Dari sisi kapasitas, pabrik BYD dibangun di atas lahan pengembangan sekitar 108 hingga 126 hektare dengan kemampuan produksi mencapai 150.000 unit kendaraan listrik per tahun. Volume tersebut pada tahap awal difokuskan untuk memenuhi permintaan pasar domestik Indonesia yang terus tumbuh seiring percepatan adopsi kendaraan ramah lingkungan.
Meski demikian, peluang menjadikan Subang sebagai basis ekspor ke kawasan ASEAN tetap terbuka, terutama jika utilisasi kapasitas produksi meningkat.
Investasi bernilai besar ini juga mencerminkan komitmen peningkatan Tingkat Komponen Dalam Negeri (TKDN). Sejalan dengan arah kebijakan pemerintah, penguatan TKDN diharapkan memperdalam struktur industri otomotif nasional, memperluas rantai pasok lokal, serta mengurangi ketergantungan terhadap impor komponen.

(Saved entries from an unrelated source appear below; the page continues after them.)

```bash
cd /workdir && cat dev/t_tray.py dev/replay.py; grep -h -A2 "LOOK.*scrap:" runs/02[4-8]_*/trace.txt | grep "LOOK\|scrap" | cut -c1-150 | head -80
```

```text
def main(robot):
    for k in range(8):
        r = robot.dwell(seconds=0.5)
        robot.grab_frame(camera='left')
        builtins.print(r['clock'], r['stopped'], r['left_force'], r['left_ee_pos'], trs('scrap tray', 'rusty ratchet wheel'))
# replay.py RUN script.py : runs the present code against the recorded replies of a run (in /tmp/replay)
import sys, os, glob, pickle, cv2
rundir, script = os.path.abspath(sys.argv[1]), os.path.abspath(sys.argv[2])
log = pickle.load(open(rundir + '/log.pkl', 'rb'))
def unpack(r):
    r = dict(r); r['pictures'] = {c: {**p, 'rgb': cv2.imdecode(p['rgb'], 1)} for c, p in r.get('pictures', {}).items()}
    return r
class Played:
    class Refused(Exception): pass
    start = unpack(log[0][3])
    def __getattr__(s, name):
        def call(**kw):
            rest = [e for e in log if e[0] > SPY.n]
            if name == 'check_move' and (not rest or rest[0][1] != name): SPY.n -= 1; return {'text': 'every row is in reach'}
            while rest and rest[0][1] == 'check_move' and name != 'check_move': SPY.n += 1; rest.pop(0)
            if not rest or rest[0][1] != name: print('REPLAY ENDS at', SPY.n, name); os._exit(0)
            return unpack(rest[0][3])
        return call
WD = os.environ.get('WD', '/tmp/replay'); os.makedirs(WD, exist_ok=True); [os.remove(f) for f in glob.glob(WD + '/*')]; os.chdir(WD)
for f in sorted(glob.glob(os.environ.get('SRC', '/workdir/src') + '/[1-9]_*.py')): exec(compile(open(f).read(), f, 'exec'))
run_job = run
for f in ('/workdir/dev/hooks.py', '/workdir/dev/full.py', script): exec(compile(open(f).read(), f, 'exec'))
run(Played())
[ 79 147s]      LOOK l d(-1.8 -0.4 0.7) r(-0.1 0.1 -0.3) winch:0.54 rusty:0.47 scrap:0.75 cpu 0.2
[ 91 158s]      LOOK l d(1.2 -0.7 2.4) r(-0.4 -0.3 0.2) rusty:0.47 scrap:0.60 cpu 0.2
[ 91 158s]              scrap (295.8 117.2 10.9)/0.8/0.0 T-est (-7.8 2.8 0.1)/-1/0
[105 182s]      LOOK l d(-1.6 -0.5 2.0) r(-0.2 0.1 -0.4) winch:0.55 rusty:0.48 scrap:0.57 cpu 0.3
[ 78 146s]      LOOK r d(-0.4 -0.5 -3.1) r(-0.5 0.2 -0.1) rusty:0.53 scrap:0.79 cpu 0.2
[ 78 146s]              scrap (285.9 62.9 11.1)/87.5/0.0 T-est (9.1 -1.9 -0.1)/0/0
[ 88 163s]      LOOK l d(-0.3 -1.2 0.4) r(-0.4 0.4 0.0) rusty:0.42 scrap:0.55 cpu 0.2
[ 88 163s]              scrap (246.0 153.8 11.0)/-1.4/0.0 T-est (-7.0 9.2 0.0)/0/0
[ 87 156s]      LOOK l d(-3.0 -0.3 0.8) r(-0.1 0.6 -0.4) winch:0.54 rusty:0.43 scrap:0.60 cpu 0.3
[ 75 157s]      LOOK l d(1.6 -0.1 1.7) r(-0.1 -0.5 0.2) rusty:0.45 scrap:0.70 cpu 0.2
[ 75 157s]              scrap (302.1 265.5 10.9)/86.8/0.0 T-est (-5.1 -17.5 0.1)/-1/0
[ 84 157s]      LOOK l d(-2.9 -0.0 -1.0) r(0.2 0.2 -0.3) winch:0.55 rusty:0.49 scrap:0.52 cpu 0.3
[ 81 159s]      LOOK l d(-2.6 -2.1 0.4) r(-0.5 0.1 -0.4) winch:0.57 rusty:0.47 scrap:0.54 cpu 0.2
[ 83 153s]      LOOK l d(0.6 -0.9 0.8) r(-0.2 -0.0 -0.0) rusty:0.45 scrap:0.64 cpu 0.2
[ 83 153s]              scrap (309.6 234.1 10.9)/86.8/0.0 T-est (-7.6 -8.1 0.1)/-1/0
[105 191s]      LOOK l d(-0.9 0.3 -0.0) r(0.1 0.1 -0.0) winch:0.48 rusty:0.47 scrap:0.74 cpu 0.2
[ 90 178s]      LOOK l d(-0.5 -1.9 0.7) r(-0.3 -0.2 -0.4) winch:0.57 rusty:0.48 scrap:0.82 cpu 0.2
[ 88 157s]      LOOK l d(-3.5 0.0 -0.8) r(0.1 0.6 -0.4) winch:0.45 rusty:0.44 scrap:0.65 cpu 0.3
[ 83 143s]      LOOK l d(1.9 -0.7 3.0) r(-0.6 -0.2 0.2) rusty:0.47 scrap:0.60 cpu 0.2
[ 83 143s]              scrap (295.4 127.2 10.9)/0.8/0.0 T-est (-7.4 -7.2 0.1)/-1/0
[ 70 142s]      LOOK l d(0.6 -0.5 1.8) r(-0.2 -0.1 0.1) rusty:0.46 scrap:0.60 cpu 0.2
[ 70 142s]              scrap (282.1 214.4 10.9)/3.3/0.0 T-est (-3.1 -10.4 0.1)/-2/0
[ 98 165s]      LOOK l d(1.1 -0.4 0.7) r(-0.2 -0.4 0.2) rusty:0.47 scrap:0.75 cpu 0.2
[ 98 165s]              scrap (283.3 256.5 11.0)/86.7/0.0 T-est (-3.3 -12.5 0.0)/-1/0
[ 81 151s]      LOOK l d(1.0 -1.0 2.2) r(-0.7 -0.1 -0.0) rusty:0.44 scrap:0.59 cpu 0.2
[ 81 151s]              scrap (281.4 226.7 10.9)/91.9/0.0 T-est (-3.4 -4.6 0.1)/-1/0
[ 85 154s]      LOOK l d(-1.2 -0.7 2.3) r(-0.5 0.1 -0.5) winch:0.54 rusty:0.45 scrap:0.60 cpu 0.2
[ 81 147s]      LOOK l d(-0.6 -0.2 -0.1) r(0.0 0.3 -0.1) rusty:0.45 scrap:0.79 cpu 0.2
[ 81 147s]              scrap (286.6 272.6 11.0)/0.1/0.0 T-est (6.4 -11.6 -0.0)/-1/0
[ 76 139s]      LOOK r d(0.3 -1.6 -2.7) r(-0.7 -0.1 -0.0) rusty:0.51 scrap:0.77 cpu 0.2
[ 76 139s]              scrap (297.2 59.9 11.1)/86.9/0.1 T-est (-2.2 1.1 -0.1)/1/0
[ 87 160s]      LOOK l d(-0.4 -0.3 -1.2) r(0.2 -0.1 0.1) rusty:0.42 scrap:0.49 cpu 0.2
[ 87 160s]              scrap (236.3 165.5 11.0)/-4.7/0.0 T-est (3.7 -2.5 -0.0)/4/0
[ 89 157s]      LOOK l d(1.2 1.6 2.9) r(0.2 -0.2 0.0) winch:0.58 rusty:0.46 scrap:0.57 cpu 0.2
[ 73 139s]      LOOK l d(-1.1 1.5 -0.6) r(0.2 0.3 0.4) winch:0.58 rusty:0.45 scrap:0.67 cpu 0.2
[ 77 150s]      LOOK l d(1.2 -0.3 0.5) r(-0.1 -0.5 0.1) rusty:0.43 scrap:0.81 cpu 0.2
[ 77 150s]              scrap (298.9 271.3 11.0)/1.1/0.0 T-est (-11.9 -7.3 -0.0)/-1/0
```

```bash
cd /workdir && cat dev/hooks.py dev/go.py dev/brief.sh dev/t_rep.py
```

Secara ekonomi regional, operasional pabrik BYD berpotensi memberikan efek berganda bagi Kabupaten Subang dan sekitarnya, mulai dari penyerapan tenaga kerja, pertumbuhan sektor pendukung industri, hingga peningkatan aktivitas logistik dan infrastruktur.
Dalam konteks yang lebih luas, keberadaan fasilitas ini mempertegas posisi Indonesia sebagai salah satu pusat pertumbuhan industri kendaraan listrik di Asia Tenggara.
Apabila produksi berjalan sesuai target pada awal 2026, pabrik BYD di Subang berpeluang menjadi salah satu pusat manufaktur kendaraan listrik terbesar di kawasan, sekaligus memperkuat daya saing Indonesia dalam peta industri otomotif global yang tengah bergerak menuju elektrifikasi.